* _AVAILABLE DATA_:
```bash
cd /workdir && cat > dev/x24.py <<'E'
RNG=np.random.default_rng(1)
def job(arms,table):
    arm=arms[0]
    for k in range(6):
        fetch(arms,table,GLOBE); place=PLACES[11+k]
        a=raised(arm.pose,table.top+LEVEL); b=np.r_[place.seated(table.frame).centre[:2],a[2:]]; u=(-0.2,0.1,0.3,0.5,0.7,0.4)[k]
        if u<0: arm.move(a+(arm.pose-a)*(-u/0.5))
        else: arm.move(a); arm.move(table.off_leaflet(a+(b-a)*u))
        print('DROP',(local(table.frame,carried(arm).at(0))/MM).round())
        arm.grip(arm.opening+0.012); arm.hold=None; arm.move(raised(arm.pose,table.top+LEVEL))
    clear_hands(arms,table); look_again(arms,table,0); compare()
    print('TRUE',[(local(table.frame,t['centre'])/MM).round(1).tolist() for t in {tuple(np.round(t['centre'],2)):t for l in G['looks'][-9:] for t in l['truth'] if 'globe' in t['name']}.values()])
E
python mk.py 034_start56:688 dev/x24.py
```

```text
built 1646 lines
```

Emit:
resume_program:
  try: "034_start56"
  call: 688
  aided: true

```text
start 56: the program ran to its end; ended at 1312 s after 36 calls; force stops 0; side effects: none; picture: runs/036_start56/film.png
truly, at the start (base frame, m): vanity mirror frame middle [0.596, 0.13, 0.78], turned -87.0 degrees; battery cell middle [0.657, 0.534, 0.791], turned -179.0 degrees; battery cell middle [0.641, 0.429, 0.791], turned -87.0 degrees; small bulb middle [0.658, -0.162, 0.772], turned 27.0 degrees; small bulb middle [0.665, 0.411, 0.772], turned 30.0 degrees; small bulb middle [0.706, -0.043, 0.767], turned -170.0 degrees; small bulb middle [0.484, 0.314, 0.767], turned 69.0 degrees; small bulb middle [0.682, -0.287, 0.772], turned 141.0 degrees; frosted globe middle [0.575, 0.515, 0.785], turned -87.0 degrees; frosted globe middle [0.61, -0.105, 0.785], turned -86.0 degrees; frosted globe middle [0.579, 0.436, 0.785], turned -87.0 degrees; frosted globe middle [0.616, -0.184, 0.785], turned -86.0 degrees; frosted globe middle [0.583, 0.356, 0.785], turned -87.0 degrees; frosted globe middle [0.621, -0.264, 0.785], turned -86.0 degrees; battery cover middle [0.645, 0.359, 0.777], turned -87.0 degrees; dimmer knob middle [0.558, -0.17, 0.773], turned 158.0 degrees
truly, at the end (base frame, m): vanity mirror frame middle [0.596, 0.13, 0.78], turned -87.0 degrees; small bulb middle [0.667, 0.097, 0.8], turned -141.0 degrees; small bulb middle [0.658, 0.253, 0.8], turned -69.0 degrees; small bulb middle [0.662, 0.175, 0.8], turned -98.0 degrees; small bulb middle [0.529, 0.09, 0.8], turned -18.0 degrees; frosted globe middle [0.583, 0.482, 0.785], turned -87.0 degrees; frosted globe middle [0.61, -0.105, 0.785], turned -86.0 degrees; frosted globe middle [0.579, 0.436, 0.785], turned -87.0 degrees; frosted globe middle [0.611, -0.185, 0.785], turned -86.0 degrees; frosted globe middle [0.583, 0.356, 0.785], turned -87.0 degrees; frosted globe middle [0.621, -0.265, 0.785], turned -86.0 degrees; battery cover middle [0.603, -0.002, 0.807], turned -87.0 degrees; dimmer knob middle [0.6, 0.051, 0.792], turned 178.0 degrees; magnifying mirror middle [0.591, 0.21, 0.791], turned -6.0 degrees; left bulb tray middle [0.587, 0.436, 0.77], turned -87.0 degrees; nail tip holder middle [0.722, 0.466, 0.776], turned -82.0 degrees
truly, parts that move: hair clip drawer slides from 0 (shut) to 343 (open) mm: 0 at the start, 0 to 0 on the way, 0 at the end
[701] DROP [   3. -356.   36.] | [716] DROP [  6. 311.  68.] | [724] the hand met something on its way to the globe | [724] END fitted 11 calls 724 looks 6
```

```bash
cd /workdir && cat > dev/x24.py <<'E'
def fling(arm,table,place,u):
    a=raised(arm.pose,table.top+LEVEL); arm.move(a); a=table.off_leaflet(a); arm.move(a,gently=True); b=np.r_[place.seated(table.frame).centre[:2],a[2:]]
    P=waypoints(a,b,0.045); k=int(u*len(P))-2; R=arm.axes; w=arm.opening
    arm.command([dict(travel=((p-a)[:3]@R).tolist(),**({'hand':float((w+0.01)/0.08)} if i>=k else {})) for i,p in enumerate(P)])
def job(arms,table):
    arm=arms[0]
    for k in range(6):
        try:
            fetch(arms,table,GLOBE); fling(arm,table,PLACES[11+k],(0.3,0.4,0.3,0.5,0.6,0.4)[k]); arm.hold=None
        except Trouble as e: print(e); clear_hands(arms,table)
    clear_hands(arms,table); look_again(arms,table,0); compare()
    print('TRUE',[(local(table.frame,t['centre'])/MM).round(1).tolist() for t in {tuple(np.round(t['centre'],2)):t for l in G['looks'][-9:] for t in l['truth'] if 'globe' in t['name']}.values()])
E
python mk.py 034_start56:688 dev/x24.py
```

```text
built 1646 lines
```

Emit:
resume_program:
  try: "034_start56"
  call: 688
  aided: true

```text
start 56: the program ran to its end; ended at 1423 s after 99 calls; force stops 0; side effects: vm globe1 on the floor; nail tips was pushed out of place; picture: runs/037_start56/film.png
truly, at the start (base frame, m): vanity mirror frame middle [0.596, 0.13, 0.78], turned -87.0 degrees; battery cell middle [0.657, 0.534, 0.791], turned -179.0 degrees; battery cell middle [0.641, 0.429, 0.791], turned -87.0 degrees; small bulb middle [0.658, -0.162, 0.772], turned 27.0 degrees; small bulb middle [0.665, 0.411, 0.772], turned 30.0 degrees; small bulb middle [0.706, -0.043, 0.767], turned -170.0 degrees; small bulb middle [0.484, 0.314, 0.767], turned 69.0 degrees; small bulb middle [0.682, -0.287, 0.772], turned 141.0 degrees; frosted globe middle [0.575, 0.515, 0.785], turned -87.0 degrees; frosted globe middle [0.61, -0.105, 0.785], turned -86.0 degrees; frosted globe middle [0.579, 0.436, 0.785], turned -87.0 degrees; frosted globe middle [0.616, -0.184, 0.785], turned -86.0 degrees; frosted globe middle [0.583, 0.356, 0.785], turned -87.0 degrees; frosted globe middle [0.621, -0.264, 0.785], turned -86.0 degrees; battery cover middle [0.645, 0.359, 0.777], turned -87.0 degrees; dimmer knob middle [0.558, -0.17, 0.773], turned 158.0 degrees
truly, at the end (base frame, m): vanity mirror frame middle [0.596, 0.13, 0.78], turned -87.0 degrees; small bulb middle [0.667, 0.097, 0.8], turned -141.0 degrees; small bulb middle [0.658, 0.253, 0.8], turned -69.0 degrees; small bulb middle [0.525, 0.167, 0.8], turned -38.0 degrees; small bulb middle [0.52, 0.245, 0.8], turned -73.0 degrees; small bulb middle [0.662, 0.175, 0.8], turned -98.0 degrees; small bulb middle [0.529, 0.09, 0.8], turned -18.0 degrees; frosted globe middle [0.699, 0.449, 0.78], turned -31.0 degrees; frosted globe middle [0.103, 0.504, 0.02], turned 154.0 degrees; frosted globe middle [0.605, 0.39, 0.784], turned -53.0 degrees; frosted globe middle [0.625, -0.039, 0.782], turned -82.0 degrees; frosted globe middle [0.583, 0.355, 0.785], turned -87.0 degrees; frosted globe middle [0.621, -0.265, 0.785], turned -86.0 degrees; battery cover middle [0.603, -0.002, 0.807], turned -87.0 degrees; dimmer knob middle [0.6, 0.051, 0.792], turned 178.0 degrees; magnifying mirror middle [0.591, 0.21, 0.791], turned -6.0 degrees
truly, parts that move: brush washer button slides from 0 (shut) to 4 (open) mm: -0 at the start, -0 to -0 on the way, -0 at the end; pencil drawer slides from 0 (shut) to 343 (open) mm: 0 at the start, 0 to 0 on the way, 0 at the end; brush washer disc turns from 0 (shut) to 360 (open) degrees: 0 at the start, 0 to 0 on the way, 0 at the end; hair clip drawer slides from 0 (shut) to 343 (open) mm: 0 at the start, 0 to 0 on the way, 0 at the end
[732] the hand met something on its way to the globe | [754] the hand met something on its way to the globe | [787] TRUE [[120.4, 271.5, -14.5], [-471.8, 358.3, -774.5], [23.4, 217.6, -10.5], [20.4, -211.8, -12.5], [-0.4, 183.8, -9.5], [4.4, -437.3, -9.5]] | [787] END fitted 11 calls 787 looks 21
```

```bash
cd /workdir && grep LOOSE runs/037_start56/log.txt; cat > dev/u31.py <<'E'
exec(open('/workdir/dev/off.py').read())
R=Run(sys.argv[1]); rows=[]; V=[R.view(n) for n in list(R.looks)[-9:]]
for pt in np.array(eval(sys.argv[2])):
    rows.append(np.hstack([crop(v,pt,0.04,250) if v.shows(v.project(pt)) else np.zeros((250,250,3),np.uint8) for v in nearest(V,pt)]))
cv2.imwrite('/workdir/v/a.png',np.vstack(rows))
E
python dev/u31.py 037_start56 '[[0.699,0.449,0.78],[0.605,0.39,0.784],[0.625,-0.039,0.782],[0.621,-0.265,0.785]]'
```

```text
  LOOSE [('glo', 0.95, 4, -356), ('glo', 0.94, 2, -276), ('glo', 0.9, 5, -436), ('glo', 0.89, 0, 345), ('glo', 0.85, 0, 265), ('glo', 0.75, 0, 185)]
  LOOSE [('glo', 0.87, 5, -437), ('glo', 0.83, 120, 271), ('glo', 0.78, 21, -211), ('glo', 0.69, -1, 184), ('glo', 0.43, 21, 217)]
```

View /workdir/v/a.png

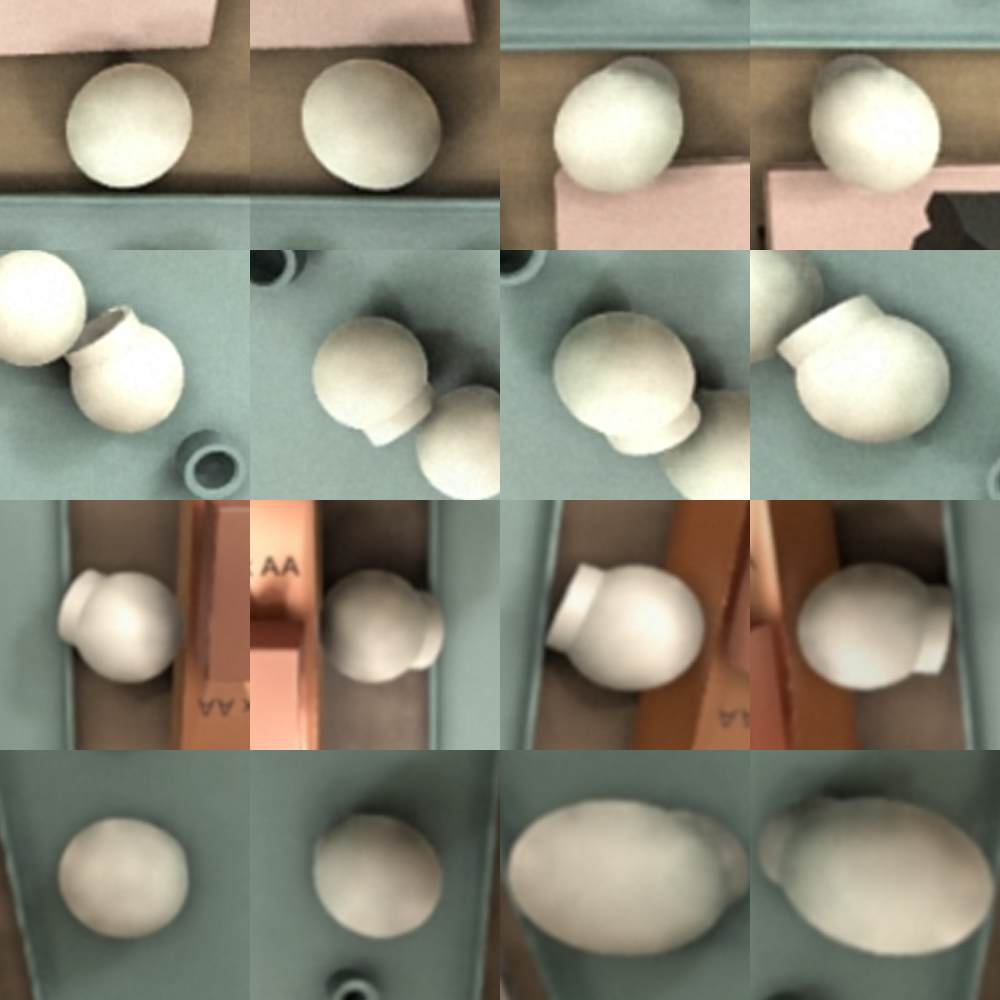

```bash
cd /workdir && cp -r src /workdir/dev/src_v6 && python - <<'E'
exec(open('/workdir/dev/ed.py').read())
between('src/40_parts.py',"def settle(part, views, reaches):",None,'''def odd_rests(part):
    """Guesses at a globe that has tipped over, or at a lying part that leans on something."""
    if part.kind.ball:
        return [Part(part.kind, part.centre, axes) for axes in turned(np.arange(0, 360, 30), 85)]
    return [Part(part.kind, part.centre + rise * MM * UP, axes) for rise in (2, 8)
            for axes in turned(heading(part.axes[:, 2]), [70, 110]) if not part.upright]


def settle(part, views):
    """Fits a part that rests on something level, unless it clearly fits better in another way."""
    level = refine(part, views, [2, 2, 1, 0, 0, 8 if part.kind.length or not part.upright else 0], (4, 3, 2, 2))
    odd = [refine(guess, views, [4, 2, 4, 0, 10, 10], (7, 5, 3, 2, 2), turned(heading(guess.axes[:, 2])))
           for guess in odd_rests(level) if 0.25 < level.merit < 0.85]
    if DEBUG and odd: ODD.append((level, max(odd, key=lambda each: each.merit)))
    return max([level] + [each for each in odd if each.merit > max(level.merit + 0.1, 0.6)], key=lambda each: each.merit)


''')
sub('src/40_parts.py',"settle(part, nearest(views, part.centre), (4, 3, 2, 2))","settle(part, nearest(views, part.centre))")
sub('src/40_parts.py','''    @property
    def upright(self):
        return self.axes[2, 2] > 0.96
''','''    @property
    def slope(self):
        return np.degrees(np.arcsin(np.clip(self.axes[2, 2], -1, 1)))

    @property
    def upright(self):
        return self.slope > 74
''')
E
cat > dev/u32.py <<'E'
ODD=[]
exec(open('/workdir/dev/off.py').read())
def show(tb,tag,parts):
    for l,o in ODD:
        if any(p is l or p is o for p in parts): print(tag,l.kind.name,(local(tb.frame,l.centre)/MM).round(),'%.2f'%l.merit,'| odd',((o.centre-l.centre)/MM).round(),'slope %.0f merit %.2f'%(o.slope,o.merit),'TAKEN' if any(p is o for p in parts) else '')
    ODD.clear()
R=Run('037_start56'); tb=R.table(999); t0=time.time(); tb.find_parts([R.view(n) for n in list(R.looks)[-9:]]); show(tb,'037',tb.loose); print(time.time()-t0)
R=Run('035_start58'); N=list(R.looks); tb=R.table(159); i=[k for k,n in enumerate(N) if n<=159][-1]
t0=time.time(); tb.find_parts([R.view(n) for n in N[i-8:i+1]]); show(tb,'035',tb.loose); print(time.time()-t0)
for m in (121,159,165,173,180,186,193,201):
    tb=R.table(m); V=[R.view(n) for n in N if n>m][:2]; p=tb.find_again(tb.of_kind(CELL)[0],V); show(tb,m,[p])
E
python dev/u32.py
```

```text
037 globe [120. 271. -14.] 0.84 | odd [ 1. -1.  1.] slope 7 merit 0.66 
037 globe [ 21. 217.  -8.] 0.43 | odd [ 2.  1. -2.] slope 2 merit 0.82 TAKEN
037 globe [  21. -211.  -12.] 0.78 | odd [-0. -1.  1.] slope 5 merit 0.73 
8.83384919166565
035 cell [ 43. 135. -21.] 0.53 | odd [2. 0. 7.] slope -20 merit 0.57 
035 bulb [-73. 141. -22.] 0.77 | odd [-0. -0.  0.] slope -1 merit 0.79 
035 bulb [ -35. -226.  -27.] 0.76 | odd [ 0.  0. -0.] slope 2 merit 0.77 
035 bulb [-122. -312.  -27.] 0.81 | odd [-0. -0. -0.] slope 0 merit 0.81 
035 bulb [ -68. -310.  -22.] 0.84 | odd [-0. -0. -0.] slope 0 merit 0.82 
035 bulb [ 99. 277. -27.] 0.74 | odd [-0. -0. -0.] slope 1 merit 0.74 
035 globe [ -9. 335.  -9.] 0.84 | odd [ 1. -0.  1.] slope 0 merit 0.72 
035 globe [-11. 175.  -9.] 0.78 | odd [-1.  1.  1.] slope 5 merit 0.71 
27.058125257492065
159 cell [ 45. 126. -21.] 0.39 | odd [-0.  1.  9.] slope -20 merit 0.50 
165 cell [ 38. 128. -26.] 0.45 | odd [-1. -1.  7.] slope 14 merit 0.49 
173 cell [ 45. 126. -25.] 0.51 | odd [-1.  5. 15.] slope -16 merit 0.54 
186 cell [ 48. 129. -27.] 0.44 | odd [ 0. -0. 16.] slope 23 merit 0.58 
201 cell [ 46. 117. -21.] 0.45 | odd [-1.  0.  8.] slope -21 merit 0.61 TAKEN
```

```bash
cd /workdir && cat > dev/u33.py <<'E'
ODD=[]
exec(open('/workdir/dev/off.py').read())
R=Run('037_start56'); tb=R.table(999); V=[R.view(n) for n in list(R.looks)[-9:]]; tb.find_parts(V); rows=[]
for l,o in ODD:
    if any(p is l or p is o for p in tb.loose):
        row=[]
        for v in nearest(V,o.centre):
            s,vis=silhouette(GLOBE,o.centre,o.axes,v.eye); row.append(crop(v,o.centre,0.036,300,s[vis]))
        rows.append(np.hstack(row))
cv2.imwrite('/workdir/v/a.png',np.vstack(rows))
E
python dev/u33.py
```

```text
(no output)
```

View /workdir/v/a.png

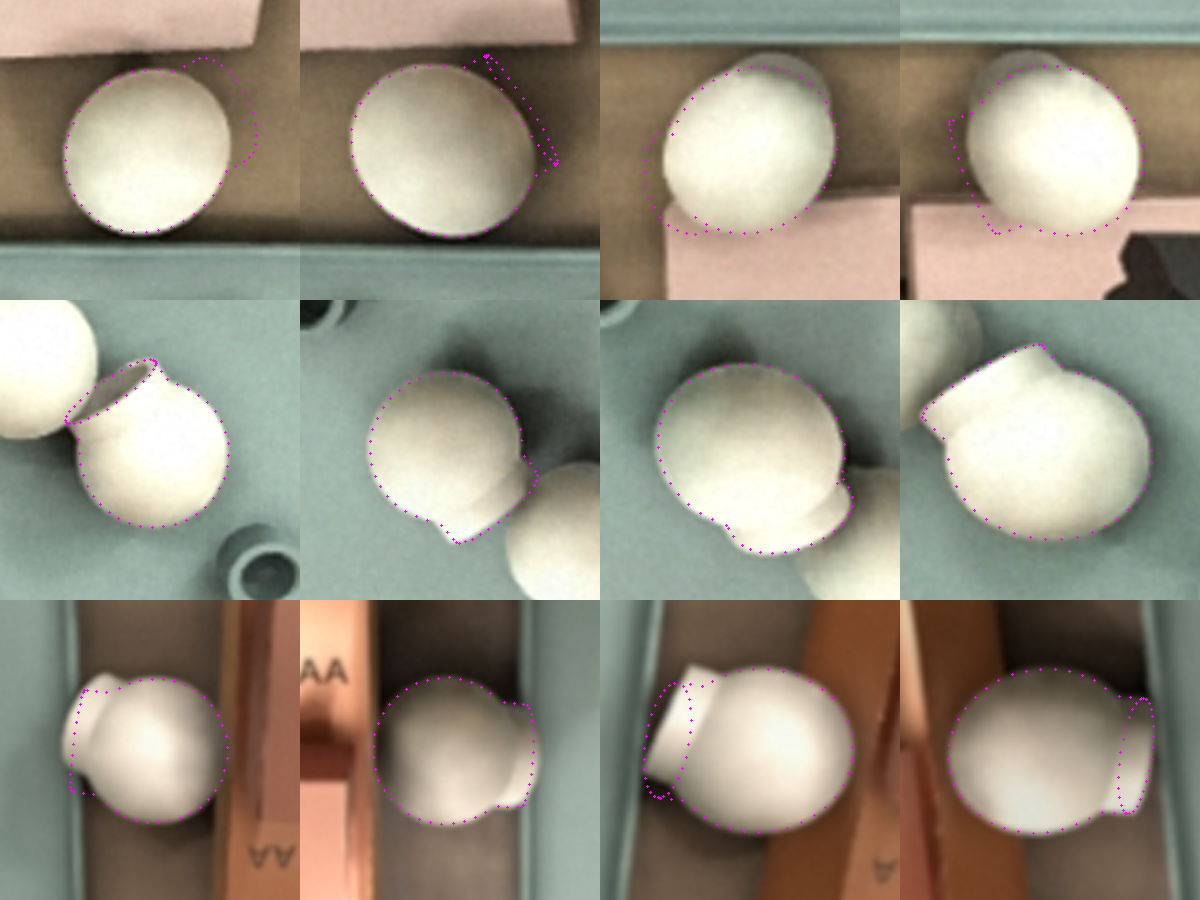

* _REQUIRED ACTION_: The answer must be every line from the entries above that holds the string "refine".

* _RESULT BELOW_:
    level = refine(part, views, [2, 2, 1, 0, 0, 8 if part.kind.length or not part.upright else 0], (4, 3, 2, 2))
    odd = [refine(guess, views, [4, 2, 4, 0, 10, 10], (7, 5, 3, 2, 2), turned(heading(guess.axes[:, 2])))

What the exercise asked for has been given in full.